What's the proper steps for doing that? Umm... I assume you have to just put in new radiator fluid each time you need to do this... right?
 

TheGDog

Member
Sep 17, 2007
117
0
know_fear said:
As IndyMX said the trans oil will be fine. The transmission is separate from the crank.
The base gasket cannot be re-used but they're only 4 or 5 bucks. I think your head gasket is the metal type and they can be re-used if not damaged upon disassembly but use an aerosol spray adhesive gasket sealer on it. You'll need new circlips at the wrist pin as well but they're cheap.
When you have the cyl. off you should disassemble the powervalves and you may find pieces in there that need replacing.

I don't necessarily have to remove the piston after I've taken-off the cylinder.... do I? :whoa:
 

know_fear

Member
May 19, 2000
88
0
You'll have to if you want to check the clearance between the piston and cylinder.
Once you have the piston off the con rod remove the rings then take the piston and cylinder in to your local shop to see if the piston or plating can be re used.
Have you heard the saying "In for a penny, in for a pound" refering to the British monetary pound? A proper rebuild may not be cheap but it's better value that 2 bit rebuild. If you're going to keep the bike do it right but if you plan to sell it then it may be better to go no further than you have already.
A piston sells for around $115. Cylinder plating (if required) is around a couple hundred and a bottom end rebuild is probably 3 hundred more but the feeling of a good strong engine that you saved from the junkpile..........priceless!
 

TheGDog

Member
Sep 17, 2007
117
0
Cool... I'll see when I get the cylinder off. It was running plenty strong once I had changed the plug. the only reason I am at this point now was because the intake from carb to cases was weather-check so I wanted to replace it and put in new reeds while I was at it.

Don't think I'll be replacing the piston unless my eyes and my guts tell me something different once I look in there.

Man... this is all takin' forever too cuz da Wifey's BDay is coming up and I'm throwing at party at the house.... so you know how that goes... ya gotta spruce-up everything inside the place, outside the place.

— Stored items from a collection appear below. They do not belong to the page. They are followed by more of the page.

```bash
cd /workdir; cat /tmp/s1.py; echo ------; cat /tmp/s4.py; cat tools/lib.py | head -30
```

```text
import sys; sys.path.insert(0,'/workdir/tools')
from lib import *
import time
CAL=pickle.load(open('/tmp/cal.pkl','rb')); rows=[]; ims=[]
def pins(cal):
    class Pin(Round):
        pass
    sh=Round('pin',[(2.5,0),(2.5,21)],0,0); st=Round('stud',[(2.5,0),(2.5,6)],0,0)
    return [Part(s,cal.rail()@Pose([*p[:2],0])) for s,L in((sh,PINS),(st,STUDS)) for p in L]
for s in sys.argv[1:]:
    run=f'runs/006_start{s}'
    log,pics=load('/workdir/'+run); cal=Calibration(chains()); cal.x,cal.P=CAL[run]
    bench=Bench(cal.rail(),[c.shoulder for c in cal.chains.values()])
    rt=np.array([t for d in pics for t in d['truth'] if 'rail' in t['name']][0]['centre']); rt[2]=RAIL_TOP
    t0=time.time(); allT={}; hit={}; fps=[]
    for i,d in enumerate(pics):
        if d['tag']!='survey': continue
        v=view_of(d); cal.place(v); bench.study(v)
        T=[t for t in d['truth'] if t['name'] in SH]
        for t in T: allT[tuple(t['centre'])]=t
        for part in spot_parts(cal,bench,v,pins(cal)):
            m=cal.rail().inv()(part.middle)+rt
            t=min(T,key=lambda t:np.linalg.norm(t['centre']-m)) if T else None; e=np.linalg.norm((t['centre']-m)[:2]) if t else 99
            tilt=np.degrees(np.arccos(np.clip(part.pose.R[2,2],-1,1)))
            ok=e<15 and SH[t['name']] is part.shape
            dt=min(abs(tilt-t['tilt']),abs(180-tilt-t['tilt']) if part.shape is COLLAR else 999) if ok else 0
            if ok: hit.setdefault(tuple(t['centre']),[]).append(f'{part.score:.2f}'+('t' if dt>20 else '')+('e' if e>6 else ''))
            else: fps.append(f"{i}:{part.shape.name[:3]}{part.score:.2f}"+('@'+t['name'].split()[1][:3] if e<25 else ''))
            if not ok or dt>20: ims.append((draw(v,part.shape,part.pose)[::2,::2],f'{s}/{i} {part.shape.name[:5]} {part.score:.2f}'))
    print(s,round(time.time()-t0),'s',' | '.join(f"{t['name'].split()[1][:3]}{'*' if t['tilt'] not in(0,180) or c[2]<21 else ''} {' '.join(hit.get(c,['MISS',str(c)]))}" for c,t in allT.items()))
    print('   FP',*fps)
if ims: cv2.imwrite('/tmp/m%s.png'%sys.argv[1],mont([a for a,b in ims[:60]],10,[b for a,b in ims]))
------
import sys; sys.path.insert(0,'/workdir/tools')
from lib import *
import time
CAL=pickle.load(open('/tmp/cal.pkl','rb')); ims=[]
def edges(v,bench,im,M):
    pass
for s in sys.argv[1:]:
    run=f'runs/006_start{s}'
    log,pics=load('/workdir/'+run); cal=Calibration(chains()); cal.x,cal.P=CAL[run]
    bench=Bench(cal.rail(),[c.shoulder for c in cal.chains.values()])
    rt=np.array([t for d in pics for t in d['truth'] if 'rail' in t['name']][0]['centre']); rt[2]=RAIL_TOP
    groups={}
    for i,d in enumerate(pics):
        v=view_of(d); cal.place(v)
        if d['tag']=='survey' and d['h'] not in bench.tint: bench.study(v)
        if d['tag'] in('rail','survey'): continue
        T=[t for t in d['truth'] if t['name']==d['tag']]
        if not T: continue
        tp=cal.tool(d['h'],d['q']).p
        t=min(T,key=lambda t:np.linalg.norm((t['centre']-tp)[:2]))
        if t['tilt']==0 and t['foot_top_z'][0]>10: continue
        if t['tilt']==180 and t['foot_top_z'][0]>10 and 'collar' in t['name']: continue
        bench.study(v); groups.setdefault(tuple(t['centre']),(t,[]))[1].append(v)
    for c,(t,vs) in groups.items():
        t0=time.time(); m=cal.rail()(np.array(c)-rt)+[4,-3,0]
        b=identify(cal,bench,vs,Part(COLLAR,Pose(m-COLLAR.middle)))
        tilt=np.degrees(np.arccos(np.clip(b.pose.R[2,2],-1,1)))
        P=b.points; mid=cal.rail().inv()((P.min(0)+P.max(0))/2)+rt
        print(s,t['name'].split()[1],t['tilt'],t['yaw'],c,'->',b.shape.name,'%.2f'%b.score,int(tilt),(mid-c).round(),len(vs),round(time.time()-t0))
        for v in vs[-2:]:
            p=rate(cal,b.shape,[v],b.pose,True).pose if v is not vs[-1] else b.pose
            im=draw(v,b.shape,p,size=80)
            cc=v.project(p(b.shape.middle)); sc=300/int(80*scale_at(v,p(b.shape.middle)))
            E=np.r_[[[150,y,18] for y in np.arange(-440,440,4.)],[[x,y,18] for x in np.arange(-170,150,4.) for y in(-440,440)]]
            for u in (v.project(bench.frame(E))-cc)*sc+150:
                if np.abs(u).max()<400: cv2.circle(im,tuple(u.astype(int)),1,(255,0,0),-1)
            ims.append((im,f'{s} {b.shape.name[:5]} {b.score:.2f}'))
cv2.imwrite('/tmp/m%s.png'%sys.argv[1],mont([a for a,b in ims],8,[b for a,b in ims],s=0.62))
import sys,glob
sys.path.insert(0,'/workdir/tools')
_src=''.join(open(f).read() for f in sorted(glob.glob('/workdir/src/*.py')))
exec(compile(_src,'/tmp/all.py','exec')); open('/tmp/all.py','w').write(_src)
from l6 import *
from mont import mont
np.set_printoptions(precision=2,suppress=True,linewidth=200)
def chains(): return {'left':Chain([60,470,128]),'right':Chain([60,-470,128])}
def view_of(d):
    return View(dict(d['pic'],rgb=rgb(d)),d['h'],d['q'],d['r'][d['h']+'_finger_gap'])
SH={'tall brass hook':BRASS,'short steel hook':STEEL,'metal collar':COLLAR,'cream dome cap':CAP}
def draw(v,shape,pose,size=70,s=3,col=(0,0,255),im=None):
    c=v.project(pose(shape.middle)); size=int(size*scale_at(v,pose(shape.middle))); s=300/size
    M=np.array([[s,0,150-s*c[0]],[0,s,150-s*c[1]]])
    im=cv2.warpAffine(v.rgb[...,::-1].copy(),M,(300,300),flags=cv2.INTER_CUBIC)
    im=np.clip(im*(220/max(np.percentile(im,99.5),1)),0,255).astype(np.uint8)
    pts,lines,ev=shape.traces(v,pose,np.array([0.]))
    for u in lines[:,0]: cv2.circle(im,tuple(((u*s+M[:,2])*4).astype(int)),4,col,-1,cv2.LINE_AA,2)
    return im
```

We've only been here since March and hadn't even got framed pictures up on the walls yet because we had to deal with the baby being born and yada yada.

Dang man... it's gonna feel good once I finally... finally get over to the other side where it's all back together and runnin' sharp. It's turning into a money pit.. for sure... but oh well... at least I'm learning things along the way... and I'll know she's solid and reliable once done.

And I'll be damned if this things doesn't have the nicest seat I've ever sat on, on a dirt bike before! No more Monkey-butt!